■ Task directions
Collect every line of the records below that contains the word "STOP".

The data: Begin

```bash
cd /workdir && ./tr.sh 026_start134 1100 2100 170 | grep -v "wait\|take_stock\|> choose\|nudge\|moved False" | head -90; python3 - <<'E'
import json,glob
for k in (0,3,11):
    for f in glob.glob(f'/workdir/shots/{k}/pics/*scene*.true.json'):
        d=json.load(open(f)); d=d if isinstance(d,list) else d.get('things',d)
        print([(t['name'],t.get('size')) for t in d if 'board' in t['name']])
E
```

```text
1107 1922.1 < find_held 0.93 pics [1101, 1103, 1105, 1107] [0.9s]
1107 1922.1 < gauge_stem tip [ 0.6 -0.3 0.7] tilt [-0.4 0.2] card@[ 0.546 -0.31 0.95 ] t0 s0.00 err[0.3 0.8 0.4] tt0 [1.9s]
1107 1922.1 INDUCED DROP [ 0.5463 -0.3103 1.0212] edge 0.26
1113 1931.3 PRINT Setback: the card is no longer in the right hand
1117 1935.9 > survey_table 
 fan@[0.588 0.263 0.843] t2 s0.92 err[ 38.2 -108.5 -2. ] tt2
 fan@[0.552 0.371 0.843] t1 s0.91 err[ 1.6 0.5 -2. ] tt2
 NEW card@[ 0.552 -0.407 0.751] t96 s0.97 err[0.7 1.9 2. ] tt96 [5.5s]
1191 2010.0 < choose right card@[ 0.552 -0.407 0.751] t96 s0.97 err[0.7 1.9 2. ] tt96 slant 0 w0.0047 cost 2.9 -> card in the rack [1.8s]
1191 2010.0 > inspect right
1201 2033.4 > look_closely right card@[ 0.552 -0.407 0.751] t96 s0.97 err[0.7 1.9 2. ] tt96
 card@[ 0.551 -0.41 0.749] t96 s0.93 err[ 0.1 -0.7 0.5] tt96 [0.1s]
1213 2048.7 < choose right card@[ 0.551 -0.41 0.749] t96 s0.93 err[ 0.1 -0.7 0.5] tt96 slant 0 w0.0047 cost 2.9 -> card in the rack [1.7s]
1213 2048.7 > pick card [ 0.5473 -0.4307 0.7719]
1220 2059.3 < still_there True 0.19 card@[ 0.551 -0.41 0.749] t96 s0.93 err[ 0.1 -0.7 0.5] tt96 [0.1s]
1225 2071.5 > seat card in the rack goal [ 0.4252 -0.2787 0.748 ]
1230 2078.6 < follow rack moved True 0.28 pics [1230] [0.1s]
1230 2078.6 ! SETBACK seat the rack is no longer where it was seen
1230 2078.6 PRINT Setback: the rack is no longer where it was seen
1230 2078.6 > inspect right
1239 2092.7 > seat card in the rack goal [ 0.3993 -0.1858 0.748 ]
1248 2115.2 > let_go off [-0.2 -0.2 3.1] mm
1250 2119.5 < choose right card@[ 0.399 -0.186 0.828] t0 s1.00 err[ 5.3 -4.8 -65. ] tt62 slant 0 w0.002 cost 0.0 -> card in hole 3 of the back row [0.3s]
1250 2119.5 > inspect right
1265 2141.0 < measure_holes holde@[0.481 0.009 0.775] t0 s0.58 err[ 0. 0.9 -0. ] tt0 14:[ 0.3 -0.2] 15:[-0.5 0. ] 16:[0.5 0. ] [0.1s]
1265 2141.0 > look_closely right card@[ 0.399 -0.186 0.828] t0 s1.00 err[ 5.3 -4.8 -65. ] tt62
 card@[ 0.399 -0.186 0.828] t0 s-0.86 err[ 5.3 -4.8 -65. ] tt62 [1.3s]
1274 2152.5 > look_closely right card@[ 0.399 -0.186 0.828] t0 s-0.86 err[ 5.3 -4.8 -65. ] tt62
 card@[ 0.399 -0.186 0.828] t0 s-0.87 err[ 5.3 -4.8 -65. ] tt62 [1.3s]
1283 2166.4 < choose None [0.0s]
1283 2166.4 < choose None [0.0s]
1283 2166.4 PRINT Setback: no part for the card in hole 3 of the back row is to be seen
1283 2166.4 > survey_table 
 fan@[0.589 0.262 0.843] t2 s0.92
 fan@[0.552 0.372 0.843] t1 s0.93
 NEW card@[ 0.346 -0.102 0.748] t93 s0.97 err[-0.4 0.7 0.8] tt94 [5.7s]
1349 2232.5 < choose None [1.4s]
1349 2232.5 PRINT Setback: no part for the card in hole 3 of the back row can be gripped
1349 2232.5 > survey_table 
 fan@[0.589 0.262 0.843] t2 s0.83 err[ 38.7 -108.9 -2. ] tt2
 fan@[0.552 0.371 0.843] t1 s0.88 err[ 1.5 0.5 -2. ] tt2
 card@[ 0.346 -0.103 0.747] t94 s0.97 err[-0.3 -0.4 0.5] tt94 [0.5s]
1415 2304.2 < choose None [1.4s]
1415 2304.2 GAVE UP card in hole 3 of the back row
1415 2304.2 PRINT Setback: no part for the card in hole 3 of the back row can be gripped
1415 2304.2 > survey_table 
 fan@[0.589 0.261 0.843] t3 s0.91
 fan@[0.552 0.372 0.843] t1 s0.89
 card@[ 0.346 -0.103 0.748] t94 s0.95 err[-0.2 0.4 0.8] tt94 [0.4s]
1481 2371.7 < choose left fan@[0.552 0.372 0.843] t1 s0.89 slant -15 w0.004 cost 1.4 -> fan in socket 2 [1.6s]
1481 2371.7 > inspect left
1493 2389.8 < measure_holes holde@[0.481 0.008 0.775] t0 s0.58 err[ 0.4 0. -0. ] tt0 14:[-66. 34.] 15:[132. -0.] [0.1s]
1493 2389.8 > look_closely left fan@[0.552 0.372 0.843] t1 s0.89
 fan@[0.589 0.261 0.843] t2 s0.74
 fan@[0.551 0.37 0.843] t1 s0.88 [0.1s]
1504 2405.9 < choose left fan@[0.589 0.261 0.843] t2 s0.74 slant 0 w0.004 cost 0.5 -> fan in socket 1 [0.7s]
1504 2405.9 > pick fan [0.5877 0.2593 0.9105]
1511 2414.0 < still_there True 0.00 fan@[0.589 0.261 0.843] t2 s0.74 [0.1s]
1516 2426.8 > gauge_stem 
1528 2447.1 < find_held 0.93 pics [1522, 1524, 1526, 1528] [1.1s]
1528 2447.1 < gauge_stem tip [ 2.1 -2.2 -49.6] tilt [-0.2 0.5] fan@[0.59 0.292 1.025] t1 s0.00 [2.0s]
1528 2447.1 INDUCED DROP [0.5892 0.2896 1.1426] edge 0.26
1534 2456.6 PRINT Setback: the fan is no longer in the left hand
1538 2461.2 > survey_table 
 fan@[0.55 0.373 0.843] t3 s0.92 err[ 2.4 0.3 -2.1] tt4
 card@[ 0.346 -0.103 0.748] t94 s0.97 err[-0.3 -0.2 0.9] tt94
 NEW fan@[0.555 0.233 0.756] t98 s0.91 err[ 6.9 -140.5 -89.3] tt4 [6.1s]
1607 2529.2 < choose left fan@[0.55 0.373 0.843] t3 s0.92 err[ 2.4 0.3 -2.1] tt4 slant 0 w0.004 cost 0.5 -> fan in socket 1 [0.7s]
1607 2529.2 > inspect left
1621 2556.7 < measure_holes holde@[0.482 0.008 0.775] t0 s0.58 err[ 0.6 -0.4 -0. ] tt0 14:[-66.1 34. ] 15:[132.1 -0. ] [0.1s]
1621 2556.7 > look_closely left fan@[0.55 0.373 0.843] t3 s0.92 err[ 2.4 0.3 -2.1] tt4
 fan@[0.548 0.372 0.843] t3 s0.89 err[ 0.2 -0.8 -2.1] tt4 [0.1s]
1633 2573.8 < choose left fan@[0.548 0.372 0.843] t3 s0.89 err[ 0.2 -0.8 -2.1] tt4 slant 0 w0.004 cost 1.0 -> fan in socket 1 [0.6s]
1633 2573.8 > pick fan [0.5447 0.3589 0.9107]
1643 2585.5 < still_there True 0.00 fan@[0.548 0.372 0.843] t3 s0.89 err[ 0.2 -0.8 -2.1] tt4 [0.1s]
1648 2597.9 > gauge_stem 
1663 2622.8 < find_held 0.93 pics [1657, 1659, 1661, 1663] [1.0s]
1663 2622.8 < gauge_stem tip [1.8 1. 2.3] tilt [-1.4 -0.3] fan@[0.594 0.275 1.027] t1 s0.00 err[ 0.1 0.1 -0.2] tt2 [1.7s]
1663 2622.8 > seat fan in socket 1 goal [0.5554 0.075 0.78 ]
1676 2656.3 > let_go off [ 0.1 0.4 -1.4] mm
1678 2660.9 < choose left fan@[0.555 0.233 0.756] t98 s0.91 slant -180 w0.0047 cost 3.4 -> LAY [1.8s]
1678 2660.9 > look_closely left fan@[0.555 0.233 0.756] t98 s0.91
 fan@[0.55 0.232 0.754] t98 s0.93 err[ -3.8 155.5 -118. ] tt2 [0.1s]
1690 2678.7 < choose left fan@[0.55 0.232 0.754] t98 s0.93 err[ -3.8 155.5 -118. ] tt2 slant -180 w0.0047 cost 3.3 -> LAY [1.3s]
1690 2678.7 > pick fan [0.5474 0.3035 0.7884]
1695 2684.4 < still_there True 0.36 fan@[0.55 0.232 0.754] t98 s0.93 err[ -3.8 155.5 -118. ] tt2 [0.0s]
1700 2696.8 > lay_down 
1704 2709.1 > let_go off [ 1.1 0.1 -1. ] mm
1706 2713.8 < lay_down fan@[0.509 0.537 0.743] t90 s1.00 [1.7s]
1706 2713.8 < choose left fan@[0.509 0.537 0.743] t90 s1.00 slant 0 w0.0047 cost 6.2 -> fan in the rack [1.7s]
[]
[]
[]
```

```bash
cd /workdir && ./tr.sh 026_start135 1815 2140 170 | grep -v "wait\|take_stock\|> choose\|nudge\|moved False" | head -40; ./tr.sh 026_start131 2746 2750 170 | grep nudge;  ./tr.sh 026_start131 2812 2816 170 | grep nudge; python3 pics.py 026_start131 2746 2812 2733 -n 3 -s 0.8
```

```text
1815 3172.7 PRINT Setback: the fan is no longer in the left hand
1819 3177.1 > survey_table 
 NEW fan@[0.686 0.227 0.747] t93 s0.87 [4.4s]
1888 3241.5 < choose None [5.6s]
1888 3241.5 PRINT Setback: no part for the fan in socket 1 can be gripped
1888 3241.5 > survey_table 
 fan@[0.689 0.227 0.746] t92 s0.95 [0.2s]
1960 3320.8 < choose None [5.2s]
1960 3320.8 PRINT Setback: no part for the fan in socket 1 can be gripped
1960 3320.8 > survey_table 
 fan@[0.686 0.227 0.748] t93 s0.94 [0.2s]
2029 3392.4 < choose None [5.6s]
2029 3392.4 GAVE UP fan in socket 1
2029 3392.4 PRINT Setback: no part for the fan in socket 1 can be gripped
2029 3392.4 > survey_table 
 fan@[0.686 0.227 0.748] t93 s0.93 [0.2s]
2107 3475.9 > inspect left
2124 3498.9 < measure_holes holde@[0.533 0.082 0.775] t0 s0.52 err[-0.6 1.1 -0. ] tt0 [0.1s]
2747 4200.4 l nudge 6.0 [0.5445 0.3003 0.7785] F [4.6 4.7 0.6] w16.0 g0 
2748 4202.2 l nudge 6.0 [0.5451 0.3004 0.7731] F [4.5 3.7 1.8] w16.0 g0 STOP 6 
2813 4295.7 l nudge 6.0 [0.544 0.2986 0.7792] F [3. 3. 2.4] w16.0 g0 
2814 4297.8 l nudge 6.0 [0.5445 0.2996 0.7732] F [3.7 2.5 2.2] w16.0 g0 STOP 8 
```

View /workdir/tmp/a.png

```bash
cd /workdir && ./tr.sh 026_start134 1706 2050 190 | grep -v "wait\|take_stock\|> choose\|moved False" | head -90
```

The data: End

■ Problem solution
2748 4202.2 l nudge 6.0 [0.5451 0.3004 0.7731] F [4.5 3.7 1.8] w16.0 g0 STOP 6 
2814 4297.8 l nudge 6.0 [0.5445 0.2996 0.7732] F [3.7 2.5 2.2] w16.0 g0 STOP 8 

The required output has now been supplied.